Barcelona was the exception among big cities, with a pro-independence party winning the most votes by such a narrow margin that it will need an agreement with the Socialists to unseat the current left-wing mayor, Ada Colau. ALSO READ: Opinion: three women in Spanish politics – No.1 Ada Colau: agent of change.

The Vox party, the country’s third-largest political group in the main parliament, more than doubled their share of local councillors to 7.2%, meaning they will have significant influence on policy in cities where the PP will need their votes.

More than 35 million people were eligible to vote in the local elections. Turnout was 63.9%, slightly down on 2019 on a day of torrential rain for some parts of the country.

The stakes were high for Prime Minister Pedro Sánchez, going into the elections on Sunday, whose PSOE party governs the eurozone’s fourth-largest economy in coalition with Podemos.

The final results will be important in determining whether PP leader Alberto Núñez Feijóo winning the July general election is a foregone conclusion.

Sánchez has been in office since 2018, and Sunday’s elections found him facing several obstacles: voter fatigue with his left-wing government, soaring inflation and falling purchasing power. 

Sánchez himself had expressed confidence that voters would cast their ballots responsibly.

‘Most of our citizens will vote positively … for what is important: for public healthcare, public education and housing policies for our young people,’ he said after voting in Madrid. 

Feijóo had urged people ‘to vote massively’ and ensure the next government was a strong one.  

‘We have difficult years ahead of us but … the stronger the government, the stronger our democracy will be and the faster we will get out of the economic, institutional and social problems we have in our country,’ he said.

Feijóo has denounced Sánchez as not only pandering to the far left but also to the Basque and Catalan independence parties on which his minority government has relied for parliamentary support.

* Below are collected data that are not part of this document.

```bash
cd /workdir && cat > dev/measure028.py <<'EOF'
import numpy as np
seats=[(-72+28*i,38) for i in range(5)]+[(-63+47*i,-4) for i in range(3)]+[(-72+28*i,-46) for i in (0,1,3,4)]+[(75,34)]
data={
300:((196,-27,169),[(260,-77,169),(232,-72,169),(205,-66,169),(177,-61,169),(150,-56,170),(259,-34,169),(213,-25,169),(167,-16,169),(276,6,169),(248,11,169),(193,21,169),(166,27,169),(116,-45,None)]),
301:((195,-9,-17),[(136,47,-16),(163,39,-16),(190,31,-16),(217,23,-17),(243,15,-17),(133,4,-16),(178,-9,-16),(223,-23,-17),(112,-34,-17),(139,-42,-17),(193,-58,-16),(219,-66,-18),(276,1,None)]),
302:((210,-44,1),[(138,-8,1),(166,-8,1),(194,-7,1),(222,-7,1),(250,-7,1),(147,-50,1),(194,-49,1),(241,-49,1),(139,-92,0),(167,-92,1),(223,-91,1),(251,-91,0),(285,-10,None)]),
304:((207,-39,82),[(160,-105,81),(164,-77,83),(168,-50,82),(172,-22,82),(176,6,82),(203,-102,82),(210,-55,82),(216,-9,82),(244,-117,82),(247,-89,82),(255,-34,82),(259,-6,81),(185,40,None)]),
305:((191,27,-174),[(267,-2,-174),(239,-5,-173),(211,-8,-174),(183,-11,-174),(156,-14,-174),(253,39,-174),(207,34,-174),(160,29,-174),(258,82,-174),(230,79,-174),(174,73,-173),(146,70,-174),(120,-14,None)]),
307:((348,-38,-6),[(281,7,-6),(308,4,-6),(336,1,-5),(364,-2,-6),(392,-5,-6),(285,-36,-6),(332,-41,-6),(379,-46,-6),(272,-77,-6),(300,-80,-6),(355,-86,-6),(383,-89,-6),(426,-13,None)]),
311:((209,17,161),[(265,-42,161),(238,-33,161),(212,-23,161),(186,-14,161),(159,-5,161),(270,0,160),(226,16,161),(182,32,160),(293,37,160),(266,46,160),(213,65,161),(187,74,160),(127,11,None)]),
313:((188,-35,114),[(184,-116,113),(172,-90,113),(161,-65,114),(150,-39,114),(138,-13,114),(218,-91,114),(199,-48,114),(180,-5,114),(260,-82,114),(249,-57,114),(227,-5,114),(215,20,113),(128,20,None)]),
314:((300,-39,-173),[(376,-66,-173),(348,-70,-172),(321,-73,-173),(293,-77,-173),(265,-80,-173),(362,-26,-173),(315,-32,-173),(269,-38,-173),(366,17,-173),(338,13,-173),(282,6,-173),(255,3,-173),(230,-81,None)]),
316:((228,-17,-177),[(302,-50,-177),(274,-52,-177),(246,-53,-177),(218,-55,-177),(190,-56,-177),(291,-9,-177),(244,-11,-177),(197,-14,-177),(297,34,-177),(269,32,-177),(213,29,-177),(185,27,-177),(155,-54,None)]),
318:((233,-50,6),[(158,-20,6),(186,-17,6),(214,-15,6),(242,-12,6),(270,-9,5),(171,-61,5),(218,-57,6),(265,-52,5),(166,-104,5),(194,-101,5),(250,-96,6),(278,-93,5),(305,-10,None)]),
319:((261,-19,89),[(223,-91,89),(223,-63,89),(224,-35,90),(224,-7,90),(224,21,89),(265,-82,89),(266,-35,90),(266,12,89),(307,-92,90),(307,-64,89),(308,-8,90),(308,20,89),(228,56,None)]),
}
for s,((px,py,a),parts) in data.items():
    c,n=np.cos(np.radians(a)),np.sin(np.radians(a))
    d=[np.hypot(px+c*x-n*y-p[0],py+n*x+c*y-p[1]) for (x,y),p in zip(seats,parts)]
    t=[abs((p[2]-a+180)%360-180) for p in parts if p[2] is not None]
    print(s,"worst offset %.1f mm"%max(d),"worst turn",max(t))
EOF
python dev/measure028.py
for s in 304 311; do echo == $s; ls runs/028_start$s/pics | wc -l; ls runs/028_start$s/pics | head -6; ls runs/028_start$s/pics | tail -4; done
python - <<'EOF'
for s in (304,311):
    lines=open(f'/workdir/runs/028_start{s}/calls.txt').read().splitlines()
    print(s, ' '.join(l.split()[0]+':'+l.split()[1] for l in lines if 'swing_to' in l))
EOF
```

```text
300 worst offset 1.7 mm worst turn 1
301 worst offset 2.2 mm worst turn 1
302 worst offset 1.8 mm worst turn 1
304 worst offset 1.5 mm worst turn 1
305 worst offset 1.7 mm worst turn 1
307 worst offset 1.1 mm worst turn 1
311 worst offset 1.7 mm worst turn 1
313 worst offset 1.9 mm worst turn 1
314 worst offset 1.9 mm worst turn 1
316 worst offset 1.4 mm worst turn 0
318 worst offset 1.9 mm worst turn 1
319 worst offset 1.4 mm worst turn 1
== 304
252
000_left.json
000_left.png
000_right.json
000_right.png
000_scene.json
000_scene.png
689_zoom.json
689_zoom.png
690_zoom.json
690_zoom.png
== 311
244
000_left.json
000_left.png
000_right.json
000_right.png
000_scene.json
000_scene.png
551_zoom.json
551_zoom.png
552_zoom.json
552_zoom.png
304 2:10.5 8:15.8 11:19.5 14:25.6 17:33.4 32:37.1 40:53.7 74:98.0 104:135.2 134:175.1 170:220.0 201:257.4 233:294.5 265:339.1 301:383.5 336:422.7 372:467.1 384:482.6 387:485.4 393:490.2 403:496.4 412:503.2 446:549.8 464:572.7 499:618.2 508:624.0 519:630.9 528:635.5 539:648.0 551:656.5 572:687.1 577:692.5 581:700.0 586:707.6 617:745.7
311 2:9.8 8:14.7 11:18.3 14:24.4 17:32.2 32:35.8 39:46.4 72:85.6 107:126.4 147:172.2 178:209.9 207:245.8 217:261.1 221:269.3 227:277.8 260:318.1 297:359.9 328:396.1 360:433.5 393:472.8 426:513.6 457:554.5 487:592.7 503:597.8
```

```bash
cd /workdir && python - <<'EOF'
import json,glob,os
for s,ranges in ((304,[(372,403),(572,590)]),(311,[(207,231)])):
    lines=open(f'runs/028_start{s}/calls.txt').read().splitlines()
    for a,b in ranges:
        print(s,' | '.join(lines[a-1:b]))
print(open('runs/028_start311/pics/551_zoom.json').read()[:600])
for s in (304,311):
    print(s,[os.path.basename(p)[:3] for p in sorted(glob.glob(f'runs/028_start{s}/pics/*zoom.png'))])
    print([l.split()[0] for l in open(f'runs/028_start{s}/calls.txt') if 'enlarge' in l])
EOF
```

He had positioned Sunday’s vote as a referendum on ‘Sanchismo’, a derogatory term for Sánchez’s policies.

In his campaign closing remarks, Sánchez had focused on his government’s record in bolstering the economy, fighting drought and managing Spain’s increasingly sparse water resources.

‘Social democratic policies suit Spain a lot better than neo-liberal policies because we manage the economy a lot better,’ he said.

PP leader Feijóo has his own problems, in particular with Vox, which will now hope to become an indispensable partner for the PP. Since last year, the two parties have governed together in just one region, Castilla y Leon, which was not voting on Sunday. ALSO READ: Spain’s far-right Vox seek to make gains in 28 May local and regional election.

Aware that the key to winning the general election is conquering the centre, Feijóo has sought to moderate the PP’s line since taking over last year, while also keeping Vox at a distance.